One of the requests will hit the breakpoint: this is expected. When the second request also hits the breakpoint, you’ve just proven that multiple threads can enter the critical section simultaneously – the definition of the bug at hand.

You can inspect the Threads tab to see both threads waiting at the same location:

Threads tab showing two threads stopped at the same breakpoint location

Both threads have passed the null check, and when you release them, they will create their own generator instances.

Alternatively, you can use a non-suspending logging breakpoint with a small delay to simulate slower execution:

Breakpoint with evaluate and log expression containing Thread.sleep to simulate slow execution

This type of breakpoint is designed for debug logging, but as we already know, it can be used for introducing pretty much any side effect. With this artificial delay, we don’t have to suspend the application because we have 10 extra seconds for the requests to collide.

Fixing the issue

There are several ways to fix the problem, depending on your requirements:

Option 1: Use the database

For invoice numbers specifically, the correct solution is to let the database handle uniqueness:

@Service
public class InvoiceService {
    private final InvoiceRepository invoiceRepository;

    public InvoiceService(InvoiceRepository invoiceRepository) {
        this.invoiceRepository = invoiceRepository;
    }

    public Invoice createInvoice(Order order) {
        // Database generates the number via sequence or auto-increment
        return invoiceRepository.save(new Invoice(order));
    }
}

This eliminates the in-memory counter entirely. The database guarantees uniqueness even across multiple application instances.

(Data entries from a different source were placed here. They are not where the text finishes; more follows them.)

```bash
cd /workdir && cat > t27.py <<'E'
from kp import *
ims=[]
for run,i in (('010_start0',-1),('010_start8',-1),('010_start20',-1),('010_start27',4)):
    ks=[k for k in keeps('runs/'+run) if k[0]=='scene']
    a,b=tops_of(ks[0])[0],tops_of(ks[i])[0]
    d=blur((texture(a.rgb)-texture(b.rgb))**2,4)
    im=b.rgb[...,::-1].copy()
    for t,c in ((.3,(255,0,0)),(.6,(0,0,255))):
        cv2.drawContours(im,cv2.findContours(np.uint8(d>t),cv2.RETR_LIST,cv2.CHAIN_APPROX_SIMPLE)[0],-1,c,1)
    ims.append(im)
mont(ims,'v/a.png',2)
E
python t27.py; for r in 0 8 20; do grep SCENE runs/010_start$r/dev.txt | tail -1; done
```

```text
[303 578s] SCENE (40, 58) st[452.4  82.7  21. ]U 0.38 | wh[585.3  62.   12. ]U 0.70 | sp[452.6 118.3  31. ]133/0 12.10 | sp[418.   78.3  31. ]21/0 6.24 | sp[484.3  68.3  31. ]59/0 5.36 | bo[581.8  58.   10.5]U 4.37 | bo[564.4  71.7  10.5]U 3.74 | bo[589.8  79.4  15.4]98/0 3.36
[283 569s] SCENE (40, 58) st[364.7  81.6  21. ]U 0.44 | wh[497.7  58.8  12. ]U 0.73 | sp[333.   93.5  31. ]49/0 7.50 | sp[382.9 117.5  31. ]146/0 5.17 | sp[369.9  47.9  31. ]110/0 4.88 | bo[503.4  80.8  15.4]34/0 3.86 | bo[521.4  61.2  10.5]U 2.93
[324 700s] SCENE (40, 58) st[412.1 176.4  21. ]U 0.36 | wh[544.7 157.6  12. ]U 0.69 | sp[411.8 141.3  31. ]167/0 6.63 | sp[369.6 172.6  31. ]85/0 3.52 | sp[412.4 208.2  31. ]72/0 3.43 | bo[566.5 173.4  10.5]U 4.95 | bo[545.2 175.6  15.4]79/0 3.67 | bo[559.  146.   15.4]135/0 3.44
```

Option 2: Eager initialization

If you do need an in-memory generator, make it a Spring bean:

InvoiceNumberGenerator.java:

@Component
public class InvoiceNumberGenerator {
    private final AtomicInteger counter;

    public InvoiceNumberGenerator(InvoiceRepository invoiceRepository) {
        Integer maxNumber = invoiceRepository.findMaxInvoiceNumber();
        int startingNumber = (maxNumber != null) ? maxNumber : 0;
        this.counter = new AtomicInteger(startingNumber);
    }

    public String nextNumber() {
        int next = counter.incrementAndGet();
        return String.format("INV-%05d", next);
    }
}

InvoiceService.java:

@Service
public class InvoiceService {
    private final InvoiceRepository invoiceRepository;
    private final InvoiceNumberGenerator generator;

    public InvoiceService(InvoiceRepository invoiceRepository,
                          InvoiceNumberGenerator generator) {
        this.invoiceRepository = invoiceRepository;
        this.generator = generator;
    }

    public Invoice createInvoice(Order order) {
        String invoiceNumber = generator.nextNumber();
        Invoice invoice = new Invoice(invoiceNumber, order);
        return invoiceRepository.save(invoice);
    }
}

This is the standard approach in Spring. Singleton beans are created at startup and safely shared across all requests.

Option 3: Use @Lazy

If you really need lazy initialization (for example, when a bean is expensive to create because it loads data or establishes connections), you can use @Lazy to let Spring handle this safely:

InvoiceNumberGenerator.java:

@Component @Lazy
public class InvoiceNumberGenerator {
    private final AtomicInteger counter;

    public InvoiceNumberGenerator(InvoiceRepository invoiceRepository) {
        Integer maxNumber = invoiceRepository.findMaxInvoiceNumber();
        int startingNumber = (maxNumber != null) ? maxNumber : 0;
        this.counter = new AtomicInteger(startingNumber);
    }

    public String nextNumber() {
        int next = counter.incrementAndGet();
        return String.format("INV-%05d", next);
    }
}

InvoiceService.java:

@Service
public class InvoiceService {
    private final InvoiceRepository invoiceRepository;
    private final InvoiceNumberGenerator generator;

    public InvoiceService(InvoiceRepository invoiceRepository,
                          @Lazy InvoiceNumberGenerator generator) {
        this.invoiceRepository = invoiceRepository;
        this.generator = generator;
    }

    public Invoice createInvoice(Order order) {
        String invoiceNumber = generator.nextNumber();
        Invoice invoice = new Invoice(invoiceNumber, order);
        return invoiceRepository.save(invoice);
    }
}

As a rule of thumb, if you find yourself manually implementing lazy initialization, caching, synchronization, or similar patterns – check if the framework already provides it. Doing it yourself often means fighting the framework and introducing maintenance overhead and subtle bugs.

Summary

Even when we don’t explicitly create threads, our applications often run concurrently. This pattern isn’t unique to Spring or even web development. Anywhere you have an implicit threading model, you’re at risk: web frameworks, UI toolkits, and even standard library APIs all manage threads behind the scenes.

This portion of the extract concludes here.